And I slipped my hand in his.

  Chapter 9

  I lay in bed reading, propped against my pillows, Rainbow asleep beside me. The house was quiet, the darkness outside my screened windows deep and black with no street lights sending funnels of illumination. The night was weighted with heat and humidity, and I yearned for previously taken-for-granted air conditioning.

  My new fan oscillated warm air over me, head to toe, toe to head, trying to convince me it was making me cool, but we Bentleys are not that stupid. Rainbow’s hair puffed like a filament cheering wave as it moved past her, and every so often she stretched with pleasure.

  I was trying to turn my thoughts off enough to fall asleep, but my mind refused to stop skittering, much like leaves helpless before an autumn wind. First Todd, then the adoption search, then the meeting with Alma raced across my mental movie screen. I felt as if I were at a cerebral speed photography screening, image flashing to image.
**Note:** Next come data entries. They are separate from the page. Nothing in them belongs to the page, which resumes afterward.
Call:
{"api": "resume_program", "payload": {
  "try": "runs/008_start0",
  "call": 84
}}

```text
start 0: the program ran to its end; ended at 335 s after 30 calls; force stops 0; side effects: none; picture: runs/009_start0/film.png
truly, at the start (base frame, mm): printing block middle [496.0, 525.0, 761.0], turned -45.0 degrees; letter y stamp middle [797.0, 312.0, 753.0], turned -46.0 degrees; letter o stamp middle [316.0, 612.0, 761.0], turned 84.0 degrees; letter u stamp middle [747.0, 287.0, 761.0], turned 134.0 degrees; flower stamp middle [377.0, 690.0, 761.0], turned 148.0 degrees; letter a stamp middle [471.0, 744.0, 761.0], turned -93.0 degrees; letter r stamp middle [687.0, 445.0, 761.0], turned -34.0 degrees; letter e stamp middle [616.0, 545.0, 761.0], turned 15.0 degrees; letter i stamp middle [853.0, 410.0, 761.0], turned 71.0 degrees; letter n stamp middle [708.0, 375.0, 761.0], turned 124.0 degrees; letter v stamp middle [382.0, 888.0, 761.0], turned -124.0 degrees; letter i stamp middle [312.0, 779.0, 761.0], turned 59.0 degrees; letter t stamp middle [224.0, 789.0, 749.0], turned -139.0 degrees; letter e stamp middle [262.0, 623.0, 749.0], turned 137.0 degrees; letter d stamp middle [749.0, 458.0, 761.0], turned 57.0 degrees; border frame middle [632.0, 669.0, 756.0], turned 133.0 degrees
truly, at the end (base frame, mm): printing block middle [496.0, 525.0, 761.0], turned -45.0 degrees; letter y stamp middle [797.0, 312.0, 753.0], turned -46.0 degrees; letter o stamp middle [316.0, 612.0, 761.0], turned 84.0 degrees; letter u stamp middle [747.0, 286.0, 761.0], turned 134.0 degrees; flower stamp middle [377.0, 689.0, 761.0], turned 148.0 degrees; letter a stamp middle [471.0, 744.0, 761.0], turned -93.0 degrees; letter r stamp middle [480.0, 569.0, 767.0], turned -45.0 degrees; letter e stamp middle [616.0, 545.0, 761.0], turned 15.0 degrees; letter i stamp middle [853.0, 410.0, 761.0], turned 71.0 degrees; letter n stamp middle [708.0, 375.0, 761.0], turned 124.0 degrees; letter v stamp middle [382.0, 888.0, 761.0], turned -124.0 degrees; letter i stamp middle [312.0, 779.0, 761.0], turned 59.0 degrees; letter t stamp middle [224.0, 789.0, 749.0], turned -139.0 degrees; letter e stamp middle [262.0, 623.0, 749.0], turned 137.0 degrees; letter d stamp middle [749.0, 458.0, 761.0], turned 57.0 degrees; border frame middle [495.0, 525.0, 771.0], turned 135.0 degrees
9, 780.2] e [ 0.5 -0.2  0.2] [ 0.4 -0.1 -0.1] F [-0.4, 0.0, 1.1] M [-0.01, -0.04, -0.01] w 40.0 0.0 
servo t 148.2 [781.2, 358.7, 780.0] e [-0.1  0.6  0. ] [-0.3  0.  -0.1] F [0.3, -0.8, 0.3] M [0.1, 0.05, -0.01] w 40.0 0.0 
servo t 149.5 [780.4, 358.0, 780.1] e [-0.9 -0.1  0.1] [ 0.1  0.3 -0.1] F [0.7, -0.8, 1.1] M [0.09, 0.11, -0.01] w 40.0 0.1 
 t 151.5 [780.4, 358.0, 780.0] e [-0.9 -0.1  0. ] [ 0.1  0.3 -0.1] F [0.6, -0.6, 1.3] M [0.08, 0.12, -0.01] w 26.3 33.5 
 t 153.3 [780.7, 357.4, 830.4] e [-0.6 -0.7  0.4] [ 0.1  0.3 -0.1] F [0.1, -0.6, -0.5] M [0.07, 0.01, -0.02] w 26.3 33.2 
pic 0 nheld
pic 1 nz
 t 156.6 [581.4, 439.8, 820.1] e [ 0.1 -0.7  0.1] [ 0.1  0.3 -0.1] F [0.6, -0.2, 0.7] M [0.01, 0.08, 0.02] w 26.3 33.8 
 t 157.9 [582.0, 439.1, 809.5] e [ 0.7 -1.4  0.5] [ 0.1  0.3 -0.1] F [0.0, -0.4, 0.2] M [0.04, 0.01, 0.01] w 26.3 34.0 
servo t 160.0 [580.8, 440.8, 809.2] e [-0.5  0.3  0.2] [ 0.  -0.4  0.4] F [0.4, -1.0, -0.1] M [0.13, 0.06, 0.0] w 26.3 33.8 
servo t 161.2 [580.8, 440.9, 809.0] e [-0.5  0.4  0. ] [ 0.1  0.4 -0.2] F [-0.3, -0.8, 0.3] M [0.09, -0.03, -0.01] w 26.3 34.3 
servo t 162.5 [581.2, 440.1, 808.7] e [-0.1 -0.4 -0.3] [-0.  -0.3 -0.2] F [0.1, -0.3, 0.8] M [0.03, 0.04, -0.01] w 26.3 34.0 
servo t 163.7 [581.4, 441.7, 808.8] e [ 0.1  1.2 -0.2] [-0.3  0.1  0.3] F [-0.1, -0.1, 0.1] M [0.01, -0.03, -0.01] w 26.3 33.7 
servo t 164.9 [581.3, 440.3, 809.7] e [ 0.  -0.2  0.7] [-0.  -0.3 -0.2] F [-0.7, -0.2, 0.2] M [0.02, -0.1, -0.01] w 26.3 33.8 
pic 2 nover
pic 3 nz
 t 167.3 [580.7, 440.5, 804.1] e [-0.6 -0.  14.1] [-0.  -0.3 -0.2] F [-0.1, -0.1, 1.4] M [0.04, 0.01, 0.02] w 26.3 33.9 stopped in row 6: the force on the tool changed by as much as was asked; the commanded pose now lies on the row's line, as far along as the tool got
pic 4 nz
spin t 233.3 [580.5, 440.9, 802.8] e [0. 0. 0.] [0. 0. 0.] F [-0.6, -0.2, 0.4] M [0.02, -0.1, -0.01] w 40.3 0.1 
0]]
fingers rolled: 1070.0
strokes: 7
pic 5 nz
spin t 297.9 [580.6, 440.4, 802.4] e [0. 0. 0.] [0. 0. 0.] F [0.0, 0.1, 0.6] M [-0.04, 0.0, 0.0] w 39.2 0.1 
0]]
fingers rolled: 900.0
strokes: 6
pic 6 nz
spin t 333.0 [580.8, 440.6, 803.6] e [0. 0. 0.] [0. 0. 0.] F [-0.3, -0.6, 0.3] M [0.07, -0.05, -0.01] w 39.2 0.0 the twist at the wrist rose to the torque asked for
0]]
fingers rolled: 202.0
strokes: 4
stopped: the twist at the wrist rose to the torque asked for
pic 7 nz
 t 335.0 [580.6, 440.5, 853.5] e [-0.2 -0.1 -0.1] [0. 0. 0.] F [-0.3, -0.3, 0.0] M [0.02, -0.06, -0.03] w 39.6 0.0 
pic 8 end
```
  After reading for a half hour, I finally felt my eyes growing heavy. I closed my book and reached to turn off my lamp. I had maybe five minutes to fall asleep before my mind started up again.

  A car roared down the road, its loud sound tearing the stillness. It slowed for an instant, then sped on. Rainbow raised her head, blinking sleepily at the rude interruption of her peace. My eyes snapped open, and hopes of slumber were gone. I groaned in frustration. How long would it be before my busy mind was once again lulled toward dreamland?

  The bang was so loud, so unexpected, that I froze in a moment of stunned incredulity. Rainbow gave a bleat of terror and leaped from the bed. She threw herself beneath it to cower in safety, poor baby.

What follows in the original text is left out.